Ask “Mr. Music”
Jerry Osborne


DEAR JERRY: While surfing YouTube, I stumbled across “Welcome Home,” by Shelley Fabares.

Among the comments that accompany the video is: “from the early 1960s, it was covered by a variety of popular teen artists.” Besides Shelley, who are those “popular teen artists” who covered “Welcome Home”?

From what I can find out, the Shelley Fabares version only made it to No. 100 on the Cash Box chart, and for just one week.
—Charles Roste, Watt, Texas

DEAR CHARLES: Nice work, Holmes, your chart research investigation is correct.

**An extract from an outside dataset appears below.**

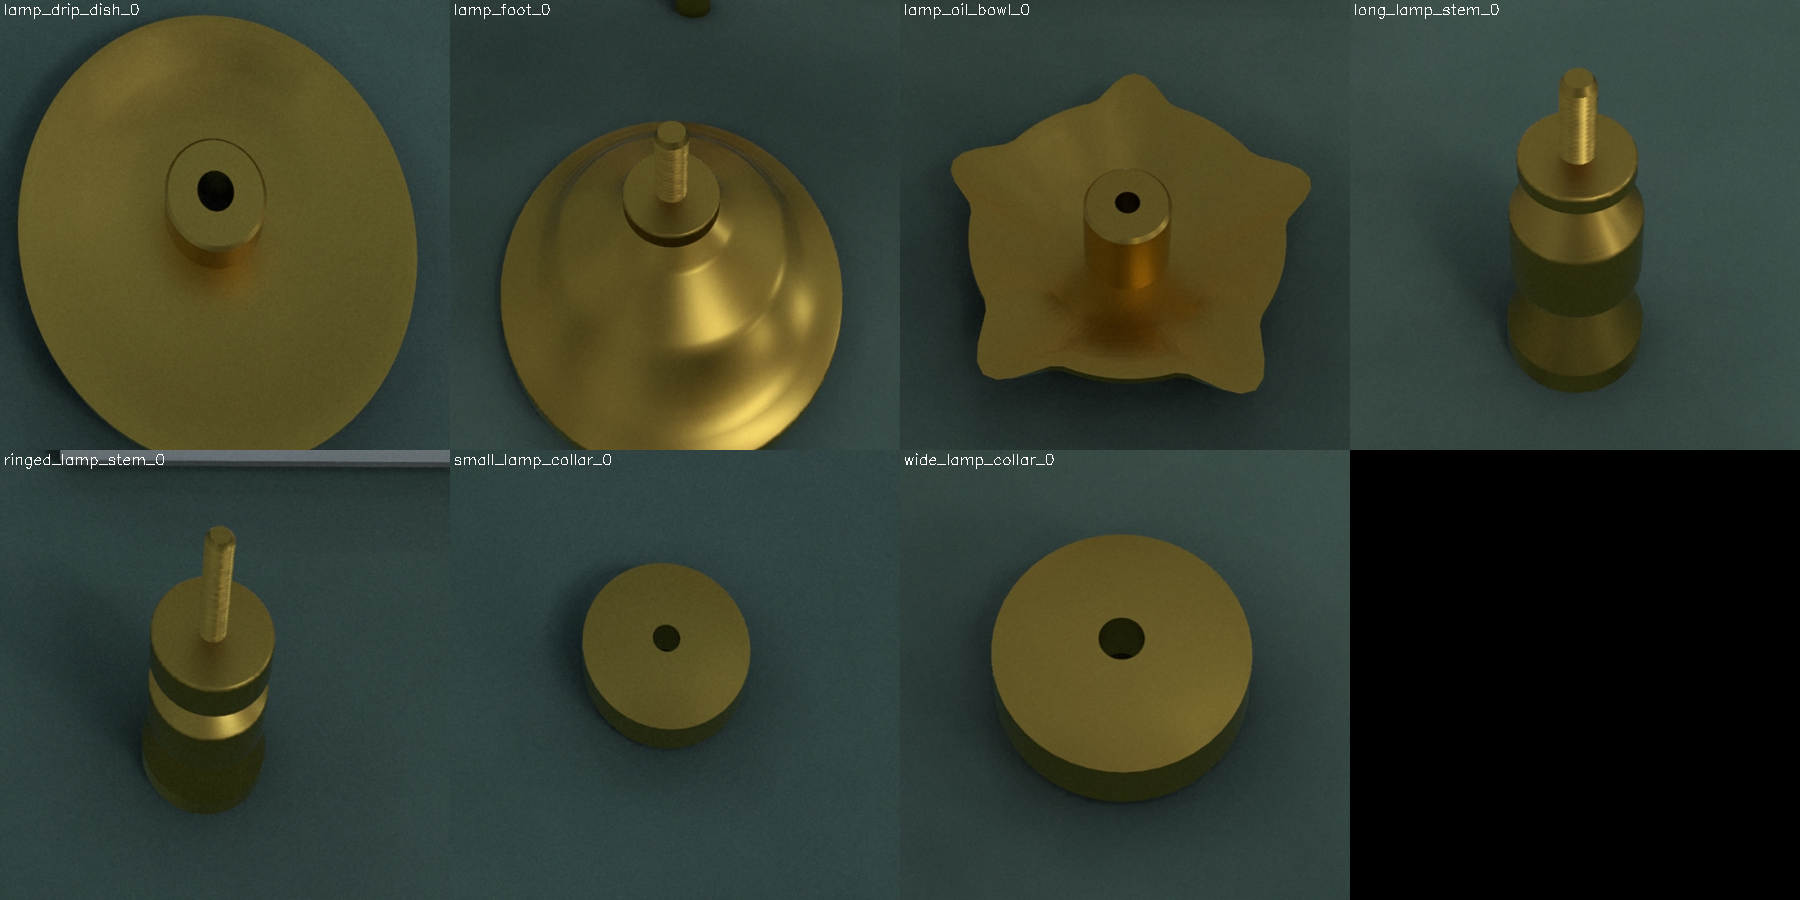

“Welcome Home” entered Cash Box October 5, 1963 at No. 100, and just a week later it vanished never to be charted again — a bit of a shame since this is a very commercial tune for its time.

Billboard never welcomed “Welcome Home,” not even for a spot on the Bubbling Under section of the chart, where records knocking at the door of the Top 100 are found.

The quantity of Bubbling Under titles varied during this period, usually numbering from 20 to 35.

Though not extinct, cover versions — copycat recordings made to compete in the marketplace with the original release — were far less common in the 1960s than in earlier decades.

As for “Welcome Home,” no cover versions exist. Several recordings of that same title also came out in '63, but none are the same song Shelley sings.

Fact is the only other record I find of this “Welcome Home,” written by Buddy Kaye and Philip Springer, is by Frankie Avalon (Chancellor 1125). This single, backed with the trendy “Dance the Bossa Nova,” came out in November 1962, nearly one year before the Fabares issue.

Before disappearing for good, Frankie's excellent version did spend one week at No. 129 on the Bubbling Under list.

Perhaps knowing Avalon, definitely a “popular teen artist,” also recorded “Welcome Home” explains why the YouTuber described it that way.

DEAR JERRY: While researching John Rowles' great song, “Cheryl Moana Marie,” I ran across one of your previous columns on the topic.

Among your notes I found this information: “The inspiration for this tune came from John's younger sister, whose name really is Cheryl Moana Marie.”

I also see that both Rowles and this song have a strong connection to Hawaii.

Imagine my surprise to also discover a young Hawaiian woman with a hot new album, whose name is Cheryl Moana Marie.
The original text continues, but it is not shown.